A war veteran who travelled for five days to save a lion and a wolf from a zoo in war-hit Ukraine previously sold his home to help fight ISIS.
Brits Tim Locks and Jonathan Weaving undertook the 2,600-mile trip after crowdfunding the money.
They yesterday took the wild animals out of the country via a hired minibus as they the crew lifted the creatures out of their enclosures via crane.
The friends then hit the road, taking the lion and wolf to Romania to a zoo in the northeastern city of Radauti.
But they came within a few miles of the frontline with Moscow’s troops close by in the south east of the war-ravaged country.
Fearless Tim said it was hardest thing he has ever done as they beat the curfew by just 35 minutes.
They even declared their cargo as a "lion and a wolf" at checkpoints and despite some stunned looked, they never doubted for a moment they were doing the right thing.
"It took three hours as the crane driver and digger driver didn’t speak a word of English, and we don’t speak Ukrainian, so there was an interpreter who translated everything," the animal lover told Metro.
"We carried the wolf out in one go and got the cage away and got the door shut and it was tea and biscuits all round, with everybody asking how we managed to do it.
"It was quite a nice little zoo with tigers and bears and we stayed for a couple of hours."
"No one thought we would pull it off," he said. "But we managed to get the lion in and he was happy."
It is not the only big statement the 45-year-old has made.
In 2016 he sold everything he owned, including his home, and shut down his construction business after watching news reports of the atrocities carried out by IS terrorists.

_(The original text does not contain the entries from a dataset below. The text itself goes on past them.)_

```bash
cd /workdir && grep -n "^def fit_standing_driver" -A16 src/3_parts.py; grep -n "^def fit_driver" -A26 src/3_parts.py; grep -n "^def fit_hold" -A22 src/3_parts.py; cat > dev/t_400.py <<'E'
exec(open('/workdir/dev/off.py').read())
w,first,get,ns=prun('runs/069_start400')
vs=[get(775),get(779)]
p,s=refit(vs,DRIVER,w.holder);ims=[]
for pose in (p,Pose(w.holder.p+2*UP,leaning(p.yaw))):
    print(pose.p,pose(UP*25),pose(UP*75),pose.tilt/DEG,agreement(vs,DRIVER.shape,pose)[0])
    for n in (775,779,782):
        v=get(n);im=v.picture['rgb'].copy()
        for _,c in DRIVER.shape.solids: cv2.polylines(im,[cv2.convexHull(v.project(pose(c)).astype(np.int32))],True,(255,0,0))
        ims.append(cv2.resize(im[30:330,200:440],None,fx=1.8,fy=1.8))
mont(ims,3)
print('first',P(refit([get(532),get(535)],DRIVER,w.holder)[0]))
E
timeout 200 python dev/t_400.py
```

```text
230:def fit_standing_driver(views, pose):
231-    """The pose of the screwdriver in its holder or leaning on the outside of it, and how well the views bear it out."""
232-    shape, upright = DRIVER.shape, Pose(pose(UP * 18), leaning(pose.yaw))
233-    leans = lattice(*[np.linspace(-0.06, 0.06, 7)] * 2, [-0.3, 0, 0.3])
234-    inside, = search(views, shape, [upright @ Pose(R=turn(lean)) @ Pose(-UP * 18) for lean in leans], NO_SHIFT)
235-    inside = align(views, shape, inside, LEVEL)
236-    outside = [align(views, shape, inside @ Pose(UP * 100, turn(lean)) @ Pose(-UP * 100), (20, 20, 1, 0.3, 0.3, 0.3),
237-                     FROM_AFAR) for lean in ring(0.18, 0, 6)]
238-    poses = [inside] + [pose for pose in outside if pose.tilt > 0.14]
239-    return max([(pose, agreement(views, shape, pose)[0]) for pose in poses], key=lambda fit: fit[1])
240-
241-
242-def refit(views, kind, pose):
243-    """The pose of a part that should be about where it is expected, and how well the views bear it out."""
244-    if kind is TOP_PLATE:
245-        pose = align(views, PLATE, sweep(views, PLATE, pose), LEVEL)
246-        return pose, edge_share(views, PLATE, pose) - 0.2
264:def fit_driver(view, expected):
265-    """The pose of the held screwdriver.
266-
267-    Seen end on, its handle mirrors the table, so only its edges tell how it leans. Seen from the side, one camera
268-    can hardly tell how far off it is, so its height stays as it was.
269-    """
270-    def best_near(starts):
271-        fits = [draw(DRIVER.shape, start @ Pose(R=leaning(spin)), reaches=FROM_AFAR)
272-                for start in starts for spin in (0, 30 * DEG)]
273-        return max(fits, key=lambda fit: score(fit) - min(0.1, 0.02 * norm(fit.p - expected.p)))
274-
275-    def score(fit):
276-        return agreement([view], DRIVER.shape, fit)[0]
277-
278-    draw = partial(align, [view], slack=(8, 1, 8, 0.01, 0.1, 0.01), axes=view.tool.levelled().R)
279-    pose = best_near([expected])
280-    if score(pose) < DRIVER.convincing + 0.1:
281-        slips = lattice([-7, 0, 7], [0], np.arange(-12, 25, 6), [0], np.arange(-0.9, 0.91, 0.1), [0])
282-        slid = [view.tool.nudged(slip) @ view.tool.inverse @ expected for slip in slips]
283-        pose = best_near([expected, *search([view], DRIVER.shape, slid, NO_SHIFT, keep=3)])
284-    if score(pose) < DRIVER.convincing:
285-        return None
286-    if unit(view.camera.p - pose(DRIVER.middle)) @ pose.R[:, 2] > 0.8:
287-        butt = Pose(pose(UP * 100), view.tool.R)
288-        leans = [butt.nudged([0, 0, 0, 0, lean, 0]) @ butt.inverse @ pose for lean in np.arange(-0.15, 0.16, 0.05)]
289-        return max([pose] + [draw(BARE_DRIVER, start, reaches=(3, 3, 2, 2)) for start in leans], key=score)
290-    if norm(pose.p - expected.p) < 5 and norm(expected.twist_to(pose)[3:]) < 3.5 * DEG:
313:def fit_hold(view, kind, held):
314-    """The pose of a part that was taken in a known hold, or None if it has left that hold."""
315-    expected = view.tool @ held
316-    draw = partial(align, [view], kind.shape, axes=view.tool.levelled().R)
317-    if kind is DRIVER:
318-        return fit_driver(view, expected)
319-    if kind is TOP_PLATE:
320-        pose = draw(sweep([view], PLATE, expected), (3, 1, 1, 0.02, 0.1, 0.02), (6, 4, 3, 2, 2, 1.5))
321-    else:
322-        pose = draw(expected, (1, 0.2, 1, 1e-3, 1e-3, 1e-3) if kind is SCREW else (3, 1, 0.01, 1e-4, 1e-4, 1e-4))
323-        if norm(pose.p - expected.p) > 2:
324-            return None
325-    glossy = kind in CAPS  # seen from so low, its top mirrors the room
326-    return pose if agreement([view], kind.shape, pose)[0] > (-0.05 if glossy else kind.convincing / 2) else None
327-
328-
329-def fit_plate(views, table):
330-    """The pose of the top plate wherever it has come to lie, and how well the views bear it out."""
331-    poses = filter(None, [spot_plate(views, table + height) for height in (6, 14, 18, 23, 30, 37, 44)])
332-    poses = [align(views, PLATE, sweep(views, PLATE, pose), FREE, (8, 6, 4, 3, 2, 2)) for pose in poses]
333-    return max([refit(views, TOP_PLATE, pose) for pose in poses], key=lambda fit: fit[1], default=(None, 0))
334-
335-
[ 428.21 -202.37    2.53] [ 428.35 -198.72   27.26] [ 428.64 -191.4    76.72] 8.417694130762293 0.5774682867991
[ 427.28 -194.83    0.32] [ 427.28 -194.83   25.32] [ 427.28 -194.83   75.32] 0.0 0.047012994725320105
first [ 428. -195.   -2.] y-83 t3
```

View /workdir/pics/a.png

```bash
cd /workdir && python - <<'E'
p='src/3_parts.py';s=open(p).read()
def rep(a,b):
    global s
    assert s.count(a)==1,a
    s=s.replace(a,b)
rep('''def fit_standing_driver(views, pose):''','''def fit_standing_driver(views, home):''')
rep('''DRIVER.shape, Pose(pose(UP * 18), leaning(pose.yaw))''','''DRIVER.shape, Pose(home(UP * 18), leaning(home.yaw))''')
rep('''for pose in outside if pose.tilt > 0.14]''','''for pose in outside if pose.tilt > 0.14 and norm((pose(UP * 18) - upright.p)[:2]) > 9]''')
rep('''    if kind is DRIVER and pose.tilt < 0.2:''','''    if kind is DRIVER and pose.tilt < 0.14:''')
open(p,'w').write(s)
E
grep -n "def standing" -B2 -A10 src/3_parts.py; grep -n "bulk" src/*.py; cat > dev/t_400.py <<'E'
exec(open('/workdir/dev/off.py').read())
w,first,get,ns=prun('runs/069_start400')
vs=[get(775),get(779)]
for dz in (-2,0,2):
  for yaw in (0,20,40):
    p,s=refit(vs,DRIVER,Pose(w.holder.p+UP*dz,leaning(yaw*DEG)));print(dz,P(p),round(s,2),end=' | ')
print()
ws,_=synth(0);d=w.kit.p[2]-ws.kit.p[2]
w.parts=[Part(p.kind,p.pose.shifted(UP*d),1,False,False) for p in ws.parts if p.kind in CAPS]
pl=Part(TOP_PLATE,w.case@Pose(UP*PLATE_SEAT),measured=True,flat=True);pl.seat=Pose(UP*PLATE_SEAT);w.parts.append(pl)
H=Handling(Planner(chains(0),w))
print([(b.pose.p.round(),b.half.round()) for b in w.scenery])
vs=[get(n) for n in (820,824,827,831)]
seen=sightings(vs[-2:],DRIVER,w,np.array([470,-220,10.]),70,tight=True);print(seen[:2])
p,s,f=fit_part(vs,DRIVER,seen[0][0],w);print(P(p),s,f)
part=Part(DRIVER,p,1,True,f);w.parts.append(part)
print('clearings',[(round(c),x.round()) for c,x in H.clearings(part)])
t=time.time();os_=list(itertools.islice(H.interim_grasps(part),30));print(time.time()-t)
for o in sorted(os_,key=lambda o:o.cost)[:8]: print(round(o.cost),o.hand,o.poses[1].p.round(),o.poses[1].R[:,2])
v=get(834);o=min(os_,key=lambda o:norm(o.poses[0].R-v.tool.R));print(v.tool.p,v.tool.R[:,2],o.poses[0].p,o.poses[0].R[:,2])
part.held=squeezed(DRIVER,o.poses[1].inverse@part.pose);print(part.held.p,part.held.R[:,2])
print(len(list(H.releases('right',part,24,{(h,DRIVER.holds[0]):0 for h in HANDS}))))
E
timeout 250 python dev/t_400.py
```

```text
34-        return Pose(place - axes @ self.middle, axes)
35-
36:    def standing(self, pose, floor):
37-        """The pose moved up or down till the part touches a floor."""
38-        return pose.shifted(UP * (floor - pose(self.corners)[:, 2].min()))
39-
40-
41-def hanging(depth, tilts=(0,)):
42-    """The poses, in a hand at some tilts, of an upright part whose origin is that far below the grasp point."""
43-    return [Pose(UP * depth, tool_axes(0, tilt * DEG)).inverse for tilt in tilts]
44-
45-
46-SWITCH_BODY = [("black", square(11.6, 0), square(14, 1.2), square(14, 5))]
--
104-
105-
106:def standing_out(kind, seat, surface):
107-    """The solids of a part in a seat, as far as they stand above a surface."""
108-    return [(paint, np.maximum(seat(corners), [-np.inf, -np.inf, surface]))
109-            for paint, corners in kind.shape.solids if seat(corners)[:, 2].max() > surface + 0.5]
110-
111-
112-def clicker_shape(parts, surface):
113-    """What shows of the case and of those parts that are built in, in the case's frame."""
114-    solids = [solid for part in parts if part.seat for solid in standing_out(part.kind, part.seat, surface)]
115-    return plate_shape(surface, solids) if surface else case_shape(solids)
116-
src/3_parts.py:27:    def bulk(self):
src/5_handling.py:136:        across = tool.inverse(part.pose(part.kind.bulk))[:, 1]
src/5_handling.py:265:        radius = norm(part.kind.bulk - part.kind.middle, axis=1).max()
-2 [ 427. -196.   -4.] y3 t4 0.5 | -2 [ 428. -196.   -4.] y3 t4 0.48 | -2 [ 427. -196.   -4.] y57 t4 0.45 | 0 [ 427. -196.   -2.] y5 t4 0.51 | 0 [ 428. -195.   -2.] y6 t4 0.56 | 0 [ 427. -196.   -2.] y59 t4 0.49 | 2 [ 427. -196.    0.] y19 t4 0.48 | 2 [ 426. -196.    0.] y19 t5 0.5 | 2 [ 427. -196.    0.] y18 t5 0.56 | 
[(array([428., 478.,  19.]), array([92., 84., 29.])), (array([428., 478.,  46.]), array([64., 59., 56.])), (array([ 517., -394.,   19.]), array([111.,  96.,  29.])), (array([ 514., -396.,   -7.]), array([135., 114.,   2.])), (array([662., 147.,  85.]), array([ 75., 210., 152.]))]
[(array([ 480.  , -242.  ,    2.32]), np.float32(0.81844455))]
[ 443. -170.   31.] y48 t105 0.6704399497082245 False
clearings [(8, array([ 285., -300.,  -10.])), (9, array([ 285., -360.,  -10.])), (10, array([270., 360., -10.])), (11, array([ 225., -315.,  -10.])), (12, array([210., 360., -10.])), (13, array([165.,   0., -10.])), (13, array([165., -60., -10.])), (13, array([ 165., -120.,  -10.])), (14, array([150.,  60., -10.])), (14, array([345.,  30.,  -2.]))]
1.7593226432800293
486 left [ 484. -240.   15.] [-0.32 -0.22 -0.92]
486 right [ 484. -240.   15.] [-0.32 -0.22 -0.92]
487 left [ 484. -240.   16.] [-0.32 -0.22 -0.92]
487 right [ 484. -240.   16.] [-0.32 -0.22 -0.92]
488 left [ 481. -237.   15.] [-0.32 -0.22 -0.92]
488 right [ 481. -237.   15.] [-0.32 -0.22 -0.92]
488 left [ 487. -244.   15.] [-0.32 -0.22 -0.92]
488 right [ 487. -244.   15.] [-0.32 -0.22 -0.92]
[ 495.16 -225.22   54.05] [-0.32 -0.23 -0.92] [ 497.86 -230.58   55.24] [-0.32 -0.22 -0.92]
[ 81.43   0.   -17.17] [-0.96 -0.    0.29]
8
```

Despite no military training he says he relied on "common sense" as he battled alongside Kurds against the Islamic State.
He told the Mirror previously: “I thought, ‘This is the worst thing that’s happening in the world and everyone says they’re appalled but they don’t do anything about it.’
“I started to question myself. I’m saying that people should be doing stuff but what am I doing about it?”
Tim was on the front line in Kurdistan and inside the building had been IS jihadists, also known as Daesh.
He said bluntly: “I didn’t feel anything towards the people I was killing. I had long since stopped seeing Daesh as human, so I had no empathy for them.
“I may as well have been shooting rubber ducks at the fairground.”